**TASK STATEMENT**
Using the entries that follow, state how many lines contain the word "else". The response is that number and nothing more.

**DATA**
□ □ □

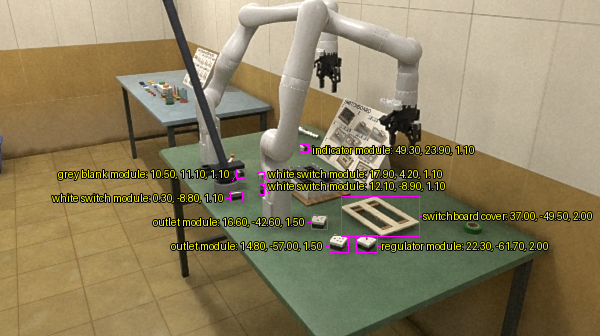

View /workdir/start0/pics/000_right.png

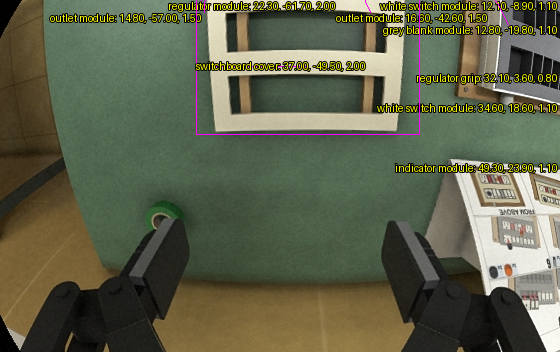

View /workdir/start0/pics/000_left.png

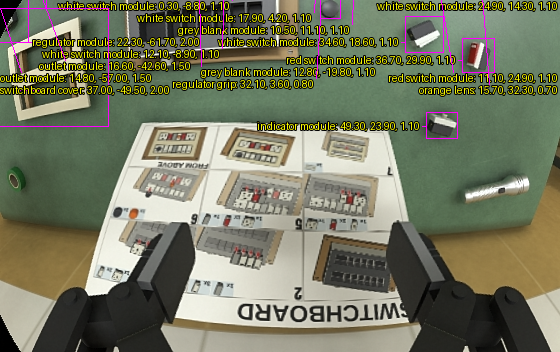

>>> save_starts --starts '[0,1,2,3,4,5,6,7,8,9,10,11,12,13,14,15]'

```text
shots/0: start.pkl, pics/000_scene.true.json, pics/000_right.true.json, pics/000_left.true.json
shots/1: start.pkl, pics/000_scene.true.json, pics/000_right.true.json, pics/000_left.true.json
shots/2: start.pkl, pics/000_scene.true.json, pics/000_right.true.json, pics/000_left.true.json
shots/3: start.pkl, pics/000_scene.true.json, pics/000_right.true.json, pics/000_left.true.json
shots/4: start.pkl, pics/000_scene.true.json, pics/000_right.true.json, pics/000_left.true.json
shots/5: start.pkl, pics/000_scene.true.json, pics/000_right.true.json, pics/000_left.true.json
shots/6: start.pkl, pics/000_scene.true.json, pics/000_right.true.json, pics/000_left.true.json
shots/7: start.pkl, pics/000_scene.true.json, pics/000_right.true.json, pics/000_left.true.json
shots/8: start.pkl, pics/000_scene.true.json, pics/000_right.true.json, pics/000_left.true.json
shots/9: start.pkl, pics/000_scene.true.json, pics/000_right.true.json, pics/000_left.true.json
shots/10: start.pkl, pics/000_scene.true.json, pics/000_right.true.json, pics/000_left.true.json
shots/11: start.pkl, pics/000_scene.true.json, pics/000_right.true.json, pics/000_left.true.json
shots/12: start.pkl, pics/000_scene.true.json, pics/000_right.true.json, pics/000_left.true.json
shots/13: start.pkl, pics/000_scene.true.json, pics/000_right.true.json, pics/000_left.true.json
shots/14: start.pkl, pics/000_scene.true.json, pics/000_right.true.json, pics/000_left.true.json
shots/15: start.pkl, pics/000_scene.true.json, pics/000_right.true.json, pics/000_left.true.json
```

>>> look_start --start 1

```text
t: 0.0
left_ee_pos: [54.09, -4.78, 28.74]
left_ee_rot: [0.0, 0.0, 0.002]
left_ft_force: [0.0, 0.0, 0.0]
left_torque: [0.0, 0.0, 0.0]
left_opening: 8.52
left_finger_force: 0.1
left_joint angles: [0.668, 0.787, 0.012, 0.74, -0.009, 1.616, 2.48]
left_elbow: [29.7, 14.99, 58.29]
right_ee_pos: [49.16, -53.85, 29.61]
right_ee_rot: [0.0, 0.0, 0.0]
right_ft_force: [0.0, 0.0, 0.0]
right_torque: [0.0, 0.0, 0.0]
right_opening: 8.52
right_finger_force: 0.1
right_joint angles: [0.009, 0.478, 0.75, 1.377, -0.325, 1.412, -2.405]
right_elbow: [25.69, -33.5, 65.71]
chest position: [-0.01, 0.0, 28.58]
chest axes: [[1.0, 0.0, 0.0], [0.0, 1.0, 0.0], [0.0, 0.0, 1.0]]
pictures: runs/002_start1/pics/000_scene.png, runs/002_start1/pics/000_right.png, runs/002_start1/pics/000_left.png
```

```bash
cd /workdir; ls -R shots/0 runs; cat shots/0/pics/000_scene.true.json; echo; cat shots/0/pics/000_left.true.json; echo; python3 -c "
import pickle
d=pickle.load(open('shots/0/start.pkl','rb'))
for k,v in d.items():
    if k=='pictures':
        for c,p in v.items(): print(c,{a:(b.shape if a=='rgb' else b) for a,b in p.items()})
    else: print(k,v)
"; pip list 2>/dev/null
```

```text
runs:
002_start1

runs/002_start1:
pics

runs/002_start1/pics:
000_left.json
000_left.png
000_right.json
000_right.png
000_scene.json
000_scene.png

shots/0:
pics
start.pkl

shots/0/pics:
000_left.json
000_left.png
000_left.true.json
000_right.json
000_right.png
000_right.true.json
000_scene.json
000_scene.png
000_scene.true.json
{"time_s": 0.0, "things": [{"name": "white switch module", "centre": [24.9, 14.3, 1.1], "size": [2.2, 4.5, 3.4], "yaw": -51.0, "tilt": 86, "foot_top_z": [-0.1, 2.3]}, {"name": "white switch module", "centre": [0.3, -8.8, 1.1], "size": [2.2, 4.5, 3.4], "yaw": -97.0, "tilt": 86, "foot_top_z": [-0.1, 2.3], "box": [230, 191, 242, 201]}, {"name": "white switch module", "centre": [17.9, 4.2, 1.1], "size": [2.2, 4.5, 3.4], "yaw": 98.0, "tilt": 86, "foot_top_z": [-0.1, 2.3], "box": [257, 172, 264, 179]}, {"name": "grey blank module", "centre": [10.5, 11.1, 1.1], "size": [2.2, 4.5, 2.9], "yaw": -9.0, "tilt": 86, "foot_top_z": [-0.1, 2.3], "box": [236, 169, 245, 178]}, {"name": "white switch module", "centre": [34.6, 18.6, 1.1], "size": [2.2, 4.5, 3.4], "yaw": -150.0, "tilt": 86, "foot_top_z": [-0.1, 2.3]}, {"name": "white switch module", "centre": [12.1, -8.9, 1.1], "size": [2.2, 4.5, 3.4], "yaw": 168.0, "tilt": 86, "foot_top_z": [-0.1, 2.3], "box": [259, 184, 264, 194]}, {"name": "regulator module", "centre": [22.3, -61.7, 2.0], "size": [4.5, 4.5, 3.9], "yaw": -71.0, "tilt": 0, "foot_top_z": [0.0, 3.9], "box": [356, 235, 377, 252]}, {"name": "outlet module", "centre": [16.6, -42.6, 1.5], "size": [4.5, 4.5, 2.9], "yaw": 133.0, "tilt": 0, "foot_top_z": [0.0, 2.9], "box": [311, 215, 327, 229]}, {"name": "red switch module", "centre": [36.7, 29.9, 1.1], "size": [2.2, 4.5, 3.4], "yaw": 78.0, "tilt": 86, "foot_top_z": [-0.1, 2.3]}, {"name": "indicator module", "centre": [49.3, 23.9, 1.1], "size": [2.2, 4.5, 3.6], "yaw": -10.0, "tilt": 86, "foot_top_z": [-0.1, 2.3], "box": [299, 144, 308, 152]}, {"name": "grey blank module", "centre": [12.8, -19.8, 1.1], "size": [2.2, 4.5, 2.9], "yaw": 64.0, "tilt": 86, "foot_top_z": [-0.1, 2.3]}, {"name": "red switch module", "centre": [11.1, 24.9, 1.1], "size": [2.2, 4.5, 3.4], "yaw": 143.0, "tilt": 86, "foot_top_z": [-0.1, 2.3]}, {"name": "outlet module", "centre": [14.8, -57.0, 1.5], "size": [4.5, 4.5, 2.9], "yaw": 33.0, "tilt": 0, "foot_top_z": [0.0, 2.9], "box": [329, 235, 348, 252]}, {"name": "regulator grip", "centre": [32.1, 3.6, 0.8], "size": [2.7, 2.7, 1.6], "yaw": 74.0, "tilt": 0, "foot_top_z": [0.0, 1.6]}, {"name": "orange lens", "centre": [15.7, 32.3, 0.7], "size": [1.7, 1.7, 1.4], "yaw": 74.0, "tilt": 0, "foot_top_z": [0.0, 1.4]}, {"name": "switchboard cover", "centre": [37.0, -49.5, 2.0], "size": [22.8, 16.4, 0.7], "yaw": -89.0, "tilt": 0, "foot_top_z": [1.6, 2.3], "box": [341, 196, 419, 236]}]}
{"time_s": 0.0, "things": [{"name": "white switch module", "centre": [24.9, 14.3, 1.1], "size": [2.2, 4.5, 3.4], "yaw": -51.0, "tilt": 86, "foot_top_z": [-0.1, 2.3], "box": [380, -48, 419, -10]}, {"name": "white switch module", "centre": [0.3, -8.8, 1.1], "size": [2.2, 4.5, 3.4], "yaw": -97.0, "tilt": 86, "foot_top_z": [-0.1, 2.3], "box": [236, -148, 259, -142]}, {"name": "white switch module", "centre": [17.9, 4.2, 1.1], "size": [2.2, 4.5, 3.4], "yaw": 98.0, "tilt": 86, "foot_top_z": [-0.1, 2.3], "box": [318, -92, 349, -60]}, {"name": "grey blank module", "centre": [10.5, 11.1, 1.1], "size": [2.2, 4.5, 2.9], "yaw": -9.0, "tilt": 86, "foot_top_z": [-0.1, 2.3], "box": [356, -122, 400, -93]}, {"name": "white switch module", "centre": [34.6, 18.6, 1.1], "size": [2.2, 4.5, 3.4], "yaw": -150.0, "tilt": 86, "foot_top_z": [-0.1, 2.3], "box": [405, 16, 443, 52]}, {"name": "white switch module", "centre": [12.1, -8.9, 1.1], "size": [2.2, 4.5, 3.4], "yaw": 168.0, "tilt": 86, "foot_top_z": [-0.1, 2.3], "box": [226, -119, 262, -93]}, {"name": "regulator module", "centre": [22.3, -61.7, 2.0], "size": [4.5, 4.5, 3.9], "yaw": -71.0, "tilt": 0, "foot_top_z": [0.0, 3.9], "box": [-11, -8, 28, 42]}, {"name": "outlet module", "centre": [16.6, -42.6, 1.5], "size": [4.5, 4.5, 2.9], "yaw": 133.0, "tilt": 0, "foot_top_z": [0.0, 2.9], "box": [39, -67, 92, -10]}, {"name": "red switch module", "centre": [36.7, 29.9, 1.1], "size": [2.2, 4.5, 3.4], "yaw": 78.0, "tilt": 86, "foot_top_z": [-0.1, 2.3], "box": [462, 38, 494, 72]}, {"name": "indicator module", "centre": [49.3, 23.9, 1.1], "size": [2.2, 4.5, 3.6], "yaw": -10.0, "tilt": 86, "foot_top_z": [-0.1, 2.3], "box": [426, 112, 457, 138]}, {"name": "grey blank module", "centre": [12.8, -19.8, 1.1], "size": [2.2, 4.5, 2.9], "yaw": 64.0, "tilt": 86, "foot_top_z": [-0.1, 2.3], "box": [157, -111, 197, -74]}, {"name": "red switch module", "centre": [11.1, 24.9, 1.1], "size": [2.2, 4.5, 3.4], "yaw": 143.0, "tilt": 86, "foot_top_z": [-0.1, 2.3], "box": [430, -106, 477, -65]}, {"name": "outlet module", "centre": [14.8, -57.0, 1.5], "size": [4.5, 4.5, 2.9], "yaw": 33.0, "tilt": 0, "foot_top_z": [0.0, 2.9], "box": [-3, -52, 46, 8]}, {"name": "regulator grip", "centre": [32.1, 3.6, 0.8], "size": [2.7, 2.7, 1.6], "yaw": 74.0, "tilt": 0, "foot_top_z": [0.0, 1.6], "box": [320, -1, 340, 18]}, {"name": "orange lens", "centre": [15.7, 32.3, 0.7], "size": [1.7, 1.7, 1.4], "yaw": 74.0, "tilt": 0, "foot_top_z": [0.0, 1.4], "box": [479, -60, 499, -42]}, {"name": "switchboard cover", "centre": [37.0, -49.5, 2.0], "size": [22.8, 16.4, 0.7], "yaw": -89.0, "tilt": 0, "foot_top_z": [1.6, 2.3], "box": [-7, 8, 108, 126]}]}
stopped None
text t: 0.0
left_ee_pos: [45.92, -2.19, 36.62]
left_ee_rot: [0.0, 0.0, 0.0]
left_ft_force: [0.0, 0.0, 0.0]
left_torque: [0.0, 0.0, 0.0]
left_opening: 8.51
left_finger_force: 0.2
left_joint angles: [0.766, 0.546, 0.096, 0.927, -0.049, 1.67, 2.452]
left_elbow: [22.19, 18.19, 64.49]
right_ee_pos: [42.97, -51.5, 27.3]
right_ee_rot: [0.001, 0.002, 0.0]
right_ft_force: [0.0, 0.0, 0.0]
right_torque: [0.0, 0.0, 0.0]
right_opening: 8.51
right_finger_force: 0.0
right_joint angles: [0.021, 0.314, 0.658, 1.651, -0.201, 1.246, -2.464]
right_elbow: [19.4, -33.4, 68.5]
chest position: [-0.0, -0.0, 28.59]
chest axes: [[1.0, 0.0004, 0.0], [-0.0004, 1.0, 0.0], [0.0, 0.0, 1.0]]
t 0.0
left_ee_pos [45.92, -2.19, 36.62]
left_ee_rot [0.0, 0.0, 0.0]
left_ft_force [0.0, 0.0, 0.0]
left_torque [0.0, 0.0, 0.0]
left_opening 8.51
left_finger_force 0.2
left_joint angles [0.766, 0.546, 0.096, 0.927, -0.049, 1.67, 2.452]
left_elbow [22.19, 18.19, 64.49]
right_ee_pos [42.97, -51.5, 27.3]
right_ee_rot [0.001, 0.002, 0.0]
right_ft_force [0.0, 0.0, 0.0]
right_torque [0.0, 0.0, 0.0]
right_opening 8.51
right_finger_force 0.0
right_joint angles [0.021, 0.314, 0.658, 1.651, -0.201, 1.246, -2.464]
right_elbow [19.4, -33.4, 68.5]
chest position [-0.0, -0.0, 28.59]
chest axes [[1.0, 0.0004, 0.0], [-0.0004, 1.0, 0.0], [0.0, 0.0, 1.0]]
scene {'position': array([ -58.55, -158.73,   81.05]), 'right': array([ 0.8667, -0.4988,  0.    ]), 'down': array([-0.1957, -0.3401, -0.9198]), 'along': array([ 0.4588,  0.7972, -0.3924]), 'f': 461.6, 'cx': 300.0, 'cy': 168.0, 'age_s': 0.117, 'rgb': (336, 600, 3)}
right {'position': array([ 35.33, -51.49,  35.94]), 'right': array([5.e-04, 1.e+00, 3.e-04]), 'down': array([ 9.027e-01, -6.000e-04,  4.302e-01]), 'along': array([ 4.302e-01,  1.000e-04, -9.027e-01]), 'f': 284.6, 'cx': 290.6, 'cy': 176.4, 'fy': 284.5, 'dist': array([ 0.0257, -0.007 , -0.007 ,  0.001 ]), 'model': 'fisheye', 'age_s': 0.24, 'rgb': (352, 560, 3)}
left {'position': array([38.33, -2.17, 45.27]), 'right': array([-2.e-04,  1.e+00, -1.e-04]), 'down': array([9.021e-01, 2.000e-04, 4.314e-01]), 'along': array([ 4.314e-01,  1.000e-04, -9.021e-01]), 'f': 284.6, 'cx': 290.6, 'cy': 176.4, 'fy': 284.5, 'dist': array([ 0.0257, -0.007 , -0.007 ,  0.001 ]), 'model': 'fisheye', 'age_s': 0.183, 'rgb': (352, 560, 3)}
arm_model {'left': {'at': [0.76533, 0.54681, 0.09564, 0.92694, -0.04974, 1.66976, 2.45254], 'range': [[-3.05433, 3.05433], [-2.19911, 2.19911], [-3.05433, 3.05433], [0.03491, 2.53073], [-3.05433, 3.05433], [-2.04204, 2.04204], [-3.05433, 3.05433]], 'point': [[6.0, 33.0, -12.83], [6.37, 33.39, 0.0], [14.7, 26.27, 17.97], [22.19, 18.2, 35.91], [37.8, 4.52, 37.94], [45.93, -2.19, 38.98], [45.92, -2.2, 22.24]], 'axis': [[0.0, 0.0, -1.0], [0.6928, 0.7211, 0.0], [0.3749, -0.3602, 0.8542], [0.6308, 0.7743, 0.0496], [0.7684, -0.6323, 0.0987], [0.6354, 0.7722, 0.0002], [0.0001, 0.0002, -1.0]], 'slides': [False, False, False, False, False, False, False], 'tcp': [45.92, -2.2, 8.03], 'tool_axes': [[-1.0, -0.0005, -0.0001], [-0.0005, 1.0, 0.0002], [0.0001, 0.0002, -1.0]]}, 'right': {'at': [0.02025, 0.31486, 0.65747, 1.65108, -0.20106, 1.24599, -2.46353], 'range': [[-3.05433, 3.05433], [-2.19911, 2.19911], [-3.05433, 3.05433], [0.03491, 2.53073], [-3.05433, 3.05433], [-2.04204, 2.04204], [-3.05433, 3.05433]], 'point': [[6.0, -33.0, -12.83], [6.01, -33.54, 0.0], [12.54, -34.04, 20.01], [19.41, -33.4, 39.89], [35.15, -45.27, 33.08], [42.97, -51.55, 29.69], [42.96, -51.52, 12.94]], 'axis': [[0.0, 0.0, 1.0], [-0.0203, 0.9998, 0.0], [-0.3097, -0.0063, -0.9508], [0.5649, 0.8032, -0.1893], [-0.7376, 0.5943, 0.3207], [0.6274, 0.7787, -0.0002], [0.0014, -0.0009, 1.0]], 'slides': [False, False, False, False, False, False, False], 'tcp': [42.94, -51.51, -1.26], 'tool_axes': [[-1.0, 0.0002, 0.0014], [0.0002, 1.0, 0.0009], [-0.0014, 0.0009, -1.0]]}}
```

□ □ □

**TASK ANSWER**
2